Funded Partners are so called because our focus is on working in a learning partnership – we each develop our activities and learn together about what works. For our Themed Funding, funded VCSE organisations are invited to a community of practice with us to share learning and deepen practice.
See our blog ‘Funding in a changing world’ for more on test and learn, partnership working and communities of practice – all central to our strategic funding approach.
Funding after the £20 million
We anticipate that the £20 million in funding will be allocated by the end of 2026, with the activity it has supported completing in 2029.
The Board will review future funding schemes after 2026 over the next 2 years, with decisions being influenced again by the continued listening, learning and research we are, and will be, doing over the next few years.
Get in touch
We are interested to hear from charitable trusts and foundations across the UK facing similar funding challenges and decisions.

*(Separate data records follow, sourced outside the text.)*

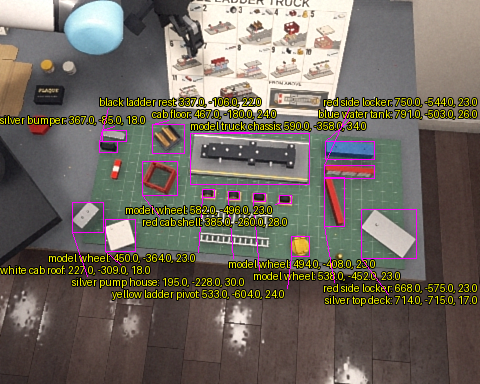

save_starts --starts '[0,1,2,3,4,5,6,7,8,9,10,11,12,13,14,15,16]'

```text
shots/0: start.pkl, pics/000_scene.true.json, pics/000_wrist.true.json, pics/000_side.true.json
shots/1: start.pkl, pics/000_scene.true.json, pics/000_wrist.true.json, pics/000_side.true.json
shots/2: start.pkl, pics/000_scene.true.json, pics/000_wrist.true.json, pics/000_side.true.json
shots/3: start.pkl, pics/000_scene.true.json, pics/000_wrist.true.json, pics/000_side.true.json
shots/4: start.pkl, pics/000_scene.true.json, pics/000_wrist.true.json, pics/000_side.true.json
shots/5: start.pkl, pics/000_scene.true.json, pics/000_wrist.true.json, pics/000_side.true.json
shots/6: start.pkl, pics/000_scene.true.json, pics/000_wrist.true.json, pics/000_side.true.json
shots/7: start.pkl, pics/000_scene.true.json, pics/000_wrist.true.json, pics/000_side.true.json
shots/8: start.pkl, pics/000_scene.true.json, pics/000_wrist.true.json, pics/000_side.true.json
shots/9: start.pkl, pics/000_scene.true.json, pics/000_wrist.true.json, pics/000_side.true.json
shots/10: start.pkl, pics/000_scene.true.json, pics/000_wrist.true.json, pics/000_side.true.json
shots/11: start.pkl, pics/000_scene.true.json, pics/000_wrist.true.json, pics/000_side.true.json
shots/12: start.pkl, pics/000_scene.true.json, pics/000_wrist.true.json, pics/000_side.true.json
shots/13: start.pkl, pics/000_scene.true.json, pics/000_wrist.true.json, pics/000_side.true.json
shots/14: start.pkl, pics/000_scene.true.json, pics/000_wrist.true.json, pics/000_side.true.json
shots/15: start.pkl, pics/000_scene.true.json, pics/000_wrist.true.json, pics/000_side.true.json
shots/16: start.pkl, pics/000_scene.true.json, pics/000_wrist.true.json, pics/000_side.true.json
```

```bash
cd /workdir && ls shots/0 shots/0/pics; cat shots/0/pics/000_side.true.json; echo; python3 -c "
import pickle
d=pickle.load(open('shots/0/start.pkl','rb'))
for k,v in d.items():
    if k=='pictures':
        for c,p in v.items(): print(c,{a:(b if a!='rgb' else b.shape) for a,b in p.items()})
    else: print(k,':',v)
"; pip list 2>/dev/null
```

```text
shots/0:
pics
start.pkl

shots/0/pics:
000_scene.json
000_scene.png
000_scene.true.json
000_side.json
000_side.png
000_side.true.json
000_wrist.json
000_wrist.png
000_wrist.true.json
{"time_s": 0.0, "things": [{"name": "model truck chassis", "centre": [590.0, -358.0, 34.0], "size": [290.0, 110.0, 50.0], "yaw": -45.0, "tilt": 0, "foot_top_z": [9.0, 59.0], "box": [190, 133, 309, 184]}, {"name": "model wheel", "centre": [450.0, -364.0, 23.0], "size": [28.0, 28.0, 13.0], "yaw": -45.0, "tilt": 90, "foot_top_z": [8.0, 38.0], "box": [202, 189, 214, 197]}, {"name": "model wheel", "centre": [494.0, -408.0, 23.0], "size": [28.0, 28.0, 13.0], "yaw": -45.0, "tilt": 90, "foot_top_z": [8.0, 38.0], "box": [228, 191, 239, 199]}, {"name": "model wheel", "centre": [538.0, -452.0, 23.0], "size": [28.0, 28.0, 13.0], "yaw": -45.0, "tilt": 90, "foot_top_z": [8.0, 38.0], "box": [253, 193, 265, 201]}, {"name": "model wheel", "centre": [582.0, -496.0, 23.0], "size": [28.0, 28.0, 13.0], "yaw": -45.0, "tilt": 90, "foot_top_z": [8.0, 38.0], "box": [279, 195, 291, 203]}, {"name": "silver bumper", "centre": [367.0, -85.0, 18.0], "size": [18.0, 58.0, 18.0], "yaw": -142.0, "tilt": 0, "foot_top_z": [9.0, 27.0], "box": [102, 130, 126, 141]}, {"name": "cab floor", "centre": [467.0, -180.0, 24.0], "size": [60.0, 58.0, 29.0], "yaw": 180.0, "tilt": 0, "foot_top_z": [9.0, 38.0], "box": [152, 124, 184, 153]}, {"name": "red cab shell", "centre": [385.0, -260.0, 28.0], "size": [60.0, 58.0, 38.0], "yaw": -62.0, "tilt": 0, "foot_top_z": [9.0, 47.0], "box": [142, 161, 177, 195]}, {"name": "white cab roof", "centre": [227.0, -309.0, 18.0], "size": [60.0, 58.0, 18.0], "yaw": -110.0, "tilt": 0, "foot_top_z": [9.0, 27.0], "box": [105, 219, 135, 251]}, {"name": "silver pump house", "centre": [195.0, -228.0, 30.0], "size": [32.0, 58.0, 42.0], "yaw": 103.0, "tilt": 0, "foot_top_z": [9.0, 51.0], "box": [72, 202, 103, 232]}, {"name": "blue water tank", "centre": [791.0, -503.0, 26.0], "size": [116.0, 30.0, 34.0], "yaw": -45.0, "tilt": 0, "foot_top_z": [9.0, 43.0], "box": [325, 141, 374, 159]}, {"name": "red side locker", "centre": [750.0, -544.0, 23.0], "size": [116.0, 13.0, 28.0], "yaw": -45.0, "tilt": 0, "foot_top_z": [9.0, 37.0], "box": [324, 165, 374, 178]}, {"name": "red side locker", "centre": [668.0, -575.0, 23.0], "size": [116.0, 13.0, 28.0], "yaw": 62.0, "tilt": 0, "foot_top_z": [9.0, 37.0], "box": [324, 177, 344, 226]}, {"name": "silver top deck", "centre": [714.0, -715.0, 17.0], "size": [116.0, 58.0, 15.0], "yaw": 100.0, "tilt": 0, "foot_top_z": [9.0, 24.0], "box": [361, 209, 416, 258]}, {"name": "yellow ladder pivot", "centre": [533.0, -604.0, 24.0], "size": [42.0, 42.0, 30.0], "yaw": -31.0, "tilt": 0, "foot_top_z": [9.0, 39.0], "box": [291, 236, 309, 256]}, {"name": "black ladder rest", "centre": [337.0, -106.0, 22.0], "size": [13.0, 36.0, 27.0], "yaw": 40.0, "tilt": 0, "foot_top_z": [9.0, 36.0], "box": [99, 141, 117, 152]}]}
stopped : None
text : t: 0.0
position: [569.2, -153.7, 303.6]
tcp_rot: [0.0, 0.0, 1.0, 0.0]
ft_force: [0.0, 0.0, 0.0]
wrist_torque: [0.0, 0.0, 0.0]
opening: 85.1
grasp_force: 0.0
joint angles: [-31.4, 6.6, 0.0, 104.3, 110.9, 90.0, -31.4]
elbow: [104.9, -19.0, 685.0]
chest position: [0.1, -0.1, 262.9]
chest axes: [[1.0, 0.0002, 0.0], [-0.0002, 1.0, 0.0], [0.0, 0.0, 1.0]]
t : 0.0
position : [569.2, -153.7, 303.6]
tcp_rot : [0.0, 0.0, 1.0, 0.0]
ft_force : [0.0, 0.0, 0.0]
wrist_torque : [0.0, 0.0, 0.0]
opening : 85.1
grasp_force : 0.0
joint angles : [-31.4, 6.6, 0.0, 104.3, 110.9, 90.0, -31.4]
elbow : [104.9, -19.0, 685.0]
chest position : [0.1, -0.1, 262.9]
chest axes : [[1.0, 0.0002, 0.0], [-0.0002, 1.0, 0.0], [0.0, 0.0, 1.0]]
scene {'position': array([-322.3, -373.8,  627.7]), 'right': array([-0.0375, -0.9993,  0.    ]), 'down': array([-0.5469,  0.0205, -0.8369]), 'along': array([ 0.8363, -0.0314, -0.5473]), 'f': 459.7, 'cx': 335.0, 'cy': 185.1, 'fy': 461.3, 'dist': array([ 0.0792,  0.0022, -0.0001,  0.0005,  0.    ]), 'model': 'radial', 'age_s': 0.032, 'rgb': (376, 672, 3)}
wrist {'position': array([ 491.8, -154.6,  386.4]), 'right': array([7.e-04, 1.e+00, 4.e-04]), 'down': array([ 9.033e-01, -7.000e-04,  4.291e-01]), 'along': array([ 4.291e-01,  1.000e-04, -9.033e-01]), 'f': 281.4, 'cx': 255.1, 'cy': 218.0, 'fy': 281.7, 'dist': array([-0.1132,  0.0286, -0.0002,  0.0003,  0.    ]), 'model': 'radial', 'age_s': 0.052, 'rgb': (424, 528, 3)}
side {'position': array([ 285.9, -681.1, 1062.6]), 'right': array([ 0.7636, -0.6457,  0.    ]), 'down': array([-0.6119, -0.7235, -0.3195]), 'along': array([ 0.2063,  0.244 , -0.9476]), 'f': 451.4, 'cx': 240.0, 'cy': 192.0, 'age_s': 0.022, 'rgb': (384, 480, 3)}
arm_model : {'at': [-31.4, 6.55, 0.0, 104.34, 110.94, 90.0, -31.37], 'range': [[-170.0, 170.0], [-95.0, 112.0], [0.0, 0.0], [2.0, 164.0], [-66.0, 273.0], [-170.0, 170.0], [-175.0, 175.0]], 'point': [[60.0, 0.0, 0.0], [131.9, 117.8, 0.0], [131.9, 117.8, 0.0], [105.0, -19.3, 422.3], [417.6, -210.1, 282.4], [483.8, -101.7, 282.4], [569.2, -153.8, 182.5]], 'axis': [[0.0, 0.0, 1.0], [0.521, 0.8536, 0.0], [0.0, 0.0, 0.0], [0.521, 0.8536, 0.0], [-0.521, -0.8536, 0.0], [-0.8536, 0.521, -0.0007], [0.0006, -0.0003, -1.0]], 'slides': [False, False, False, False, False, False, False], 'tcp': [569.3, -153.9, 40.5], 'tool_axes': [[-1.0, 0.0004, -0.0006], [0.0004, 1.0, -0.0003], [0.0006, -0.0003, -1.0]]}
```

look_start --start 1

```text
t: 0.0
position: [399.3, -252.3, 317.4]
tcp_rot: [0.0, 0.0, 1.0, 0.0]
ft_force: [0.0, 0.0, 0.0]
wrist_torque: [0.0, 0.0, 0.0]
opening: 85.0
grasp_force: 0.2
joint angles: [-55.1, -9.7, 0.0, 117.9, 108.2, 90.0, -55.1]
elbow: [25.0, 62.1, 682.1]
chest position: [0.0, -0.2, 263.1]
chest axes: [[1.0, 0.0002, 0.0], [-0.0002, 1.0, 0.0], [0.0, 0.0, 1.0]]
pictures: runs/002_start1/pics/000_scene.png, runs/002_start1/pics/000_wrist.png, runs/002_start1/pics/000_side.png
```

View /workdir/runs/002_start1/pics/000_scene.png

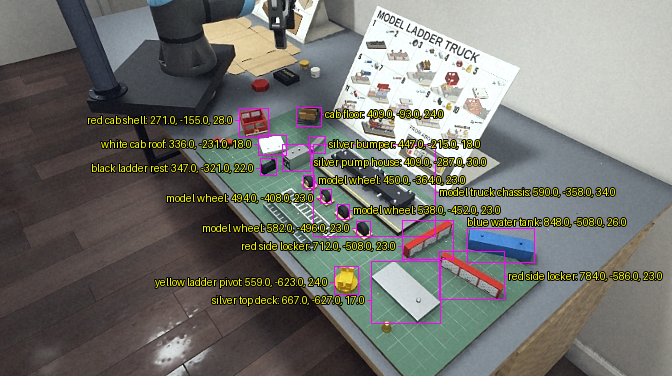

Contact Nicola Mosley, our Chief Operating Officer for a conversation at nicola.mosley@barnwoodtrust.org or contact Liam Daniels, Head of Funding at liamdaniels@barnwoodtrust.org
To find out more about Barnwood Trust’s funding programmes visit www.barnwoodtrust.org/funding/
[1] Financial gains is another way of saying increase in value or income from an investment.
[2] ‘Charitable objects’ describe the charity’s overarching purpose, found in its governing document on the Charity Commission website. For Barnwood, its objects are about disability and mental health.
[3] To ‘draw down’ on the capital means to take money out of the investment portfolio to spend.
[4] To ‘spend out’ means to take all the money out of the investment portfolio to spend.
[5] Barnwood’s research reports Our Changing World, Resourcing Resilient Gloucestershire, and The State of Gloucestershire informed these decisions.
[6] The Trust’s Funding Committee includes VCSE and public sector representatives.